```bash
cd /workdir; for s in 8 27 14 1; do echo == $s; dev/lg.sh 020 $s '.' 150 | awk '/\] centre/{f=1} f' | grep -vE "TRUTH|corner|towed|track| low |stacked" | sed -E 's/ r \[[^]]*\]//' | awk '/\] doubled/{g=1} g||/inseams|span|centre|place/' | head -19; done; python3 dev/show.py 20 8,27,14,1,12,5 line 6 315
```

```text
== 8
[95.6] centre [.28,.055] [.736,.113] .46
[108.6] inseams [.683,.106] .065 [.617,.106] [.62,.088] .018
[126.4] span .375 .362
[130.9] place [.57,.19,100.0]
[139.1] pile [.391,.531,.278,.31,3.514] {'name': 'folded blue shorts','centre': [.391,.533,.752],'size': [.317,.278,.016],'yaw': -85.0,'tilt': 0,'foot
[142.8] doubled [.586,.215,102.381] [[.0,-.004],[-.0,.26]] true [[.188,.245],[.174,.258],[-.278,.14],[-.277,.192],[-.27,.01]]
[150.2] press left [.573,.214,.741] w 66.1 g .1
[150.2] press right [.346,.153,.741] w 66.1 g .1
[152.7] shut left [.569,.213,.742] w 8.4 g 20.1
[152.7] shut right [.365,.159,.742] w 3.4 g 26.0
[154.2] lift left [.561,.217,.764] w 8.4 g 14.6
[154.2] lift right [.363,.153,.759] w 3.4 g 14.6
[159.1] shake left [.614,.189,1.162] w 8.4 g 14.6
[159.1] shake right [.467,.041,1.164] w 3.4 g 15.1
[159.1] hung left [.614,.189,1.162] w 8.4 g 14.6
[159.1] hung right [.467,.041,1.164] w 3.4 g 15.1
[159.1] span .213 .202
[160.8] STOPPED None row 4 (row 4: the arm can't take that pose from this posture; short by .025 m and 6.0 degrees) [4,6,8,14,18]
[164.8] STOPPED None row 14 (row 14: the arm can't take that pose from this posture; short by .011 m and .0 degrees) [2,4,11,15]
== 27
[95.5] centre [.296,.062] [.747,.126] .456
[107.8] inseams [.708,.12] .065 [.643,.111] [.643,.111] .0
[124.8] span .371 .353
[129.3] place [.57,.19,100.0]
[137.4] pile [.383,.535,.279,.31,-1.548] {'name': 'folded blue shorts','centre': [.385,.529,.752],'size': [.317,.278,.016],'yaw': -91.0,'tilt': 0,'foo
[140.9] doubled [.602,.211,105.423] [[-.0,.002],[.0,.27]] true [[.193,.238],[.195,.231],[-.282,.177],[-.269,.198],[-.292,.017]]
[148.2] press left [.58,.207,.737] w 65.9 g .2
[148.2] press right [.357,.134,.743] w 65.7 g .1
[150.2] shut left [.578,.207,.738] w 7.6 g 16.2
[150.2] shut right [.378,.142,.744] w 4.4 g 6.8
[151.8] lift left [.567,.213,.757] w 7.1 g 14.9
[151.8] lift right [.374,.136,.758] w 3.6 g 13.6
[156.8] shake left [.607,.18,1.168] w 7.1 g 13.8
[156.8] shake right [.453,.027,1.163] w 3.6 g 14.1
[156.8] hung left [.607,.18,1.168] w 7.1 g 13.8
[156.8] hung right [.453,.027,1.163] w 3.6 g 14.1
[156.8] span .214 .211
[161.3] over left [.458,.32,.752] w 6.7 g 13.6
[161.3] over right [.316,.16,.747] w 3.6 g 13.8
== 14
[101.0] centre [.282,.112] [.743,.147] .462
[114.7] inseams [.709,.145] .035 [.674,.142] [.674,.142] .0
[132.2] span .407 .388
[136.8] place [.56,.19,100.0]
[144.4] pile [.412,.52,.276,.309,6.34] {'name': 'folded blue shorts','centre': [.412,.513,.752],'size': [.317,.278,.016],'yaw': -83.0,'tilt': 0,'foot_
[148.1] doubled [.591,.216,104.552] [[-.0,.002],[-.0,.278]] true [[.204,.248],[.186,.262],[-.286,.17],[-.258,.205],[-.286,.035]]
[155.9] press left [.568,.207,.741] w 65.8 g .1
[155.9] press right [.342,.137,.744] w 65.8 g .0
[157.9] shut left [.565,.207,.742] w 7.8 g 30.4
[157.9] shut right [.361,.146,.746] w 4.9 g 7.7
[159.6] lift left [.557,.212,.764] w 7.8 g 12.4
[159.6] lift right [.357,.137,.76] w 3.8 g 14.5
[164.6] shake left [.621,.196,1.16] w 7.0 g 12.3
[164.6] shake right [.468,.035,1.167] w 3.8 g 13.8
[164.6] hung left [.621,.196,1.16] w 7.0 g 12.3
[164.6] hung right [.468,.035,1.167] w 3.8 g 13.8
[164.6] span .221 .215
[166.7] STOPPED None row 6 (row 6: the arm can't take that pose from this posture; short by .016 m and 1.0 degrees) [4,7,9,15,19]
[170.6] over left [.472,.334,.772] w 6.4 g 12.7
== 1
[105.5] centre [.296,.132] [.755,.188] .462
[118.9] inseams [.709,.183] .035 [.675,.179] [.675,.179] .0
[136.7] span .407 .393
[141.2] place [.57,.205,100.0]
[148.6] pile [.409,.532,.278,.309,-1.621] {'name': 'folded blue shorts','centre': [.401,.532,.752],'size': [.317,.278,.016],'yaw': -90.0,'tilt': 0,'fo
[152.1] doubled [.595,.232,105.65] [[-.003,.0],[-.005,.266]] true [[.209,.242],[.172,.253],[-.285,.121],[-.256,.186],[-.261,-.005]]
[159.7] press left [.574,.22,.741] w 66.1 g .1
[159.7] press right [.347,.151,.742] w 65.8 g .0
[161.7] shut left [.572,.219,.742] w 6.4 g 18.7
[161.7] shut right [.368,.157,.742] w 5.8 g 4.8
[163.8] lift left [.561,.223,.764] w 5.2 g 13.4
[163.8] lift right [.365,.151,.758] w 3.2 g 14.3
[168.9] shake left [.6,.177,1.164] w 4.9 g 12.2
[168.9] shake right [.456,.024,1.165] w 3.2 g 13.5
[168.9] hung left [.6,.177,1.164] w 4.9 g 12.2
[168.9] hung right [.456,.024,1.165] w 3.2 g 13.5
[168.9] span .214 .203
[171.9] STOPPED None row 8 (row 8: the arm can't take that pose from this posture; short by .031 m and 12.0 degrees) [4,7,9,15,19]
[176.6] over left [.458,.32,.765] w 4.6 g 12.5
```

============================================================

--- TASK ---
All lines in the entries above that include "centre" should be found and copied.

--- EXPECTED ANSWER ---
cd /workdir; for s in 8 27 14 1; do echo == $s; dev/lg.sh 020 $s '.' 150 | awk '/\] centre/{f=1} f' | grep -vE "TRUTH|corner|towed|track| low |stacked" | sed -E 's/ r \[[^]]*\]//' | awk '/\] doubled/{g=1} g||/inseams|span|centre|place/' | head -19; done; python3 dev/show.py 20 8,27,14,1,12,5 line 6 315
[95.6] centre [.28,.055] [.736,.113] .46
[139.1] pile [.391,.531,.278,.31,3.514] {'name': 'folded blue shorts','centre': [.391,.533,.752],'size': [.317,.278,.016],'yaw': -85.0,'tilt': 0,'foot
[95.5] centre [.296,.062] [.747,.126] .456
[137.4] pile [.383,.535,.279,.31,-1.548] {'name': 'folded blue shorts','centre': [.385,.529,.752],'size': [.317,.278,.016],'yaw': -91.0,'tilt': 0,'foo
[101.0] centre [.282,.112] [.743,.147] .462
[144.4] pile [.412,.52,.276,.309,6.34] {'name': 'folded blue shorts','centre': [.412,.513,.752],'size': [.317,.278,.016],'yaw': -83.0,'tilt': 0,'foot_
[105.5] centre [.296,.132] [.755,.188] .462
[148.6] pile [.409,.532,.278,.309,-1.621] {'name': 'folded blue shorts','centre': [.401,.532,.752],'size': [.317,.278,.016],'yaw': -90.0,'tilt': 0,'fo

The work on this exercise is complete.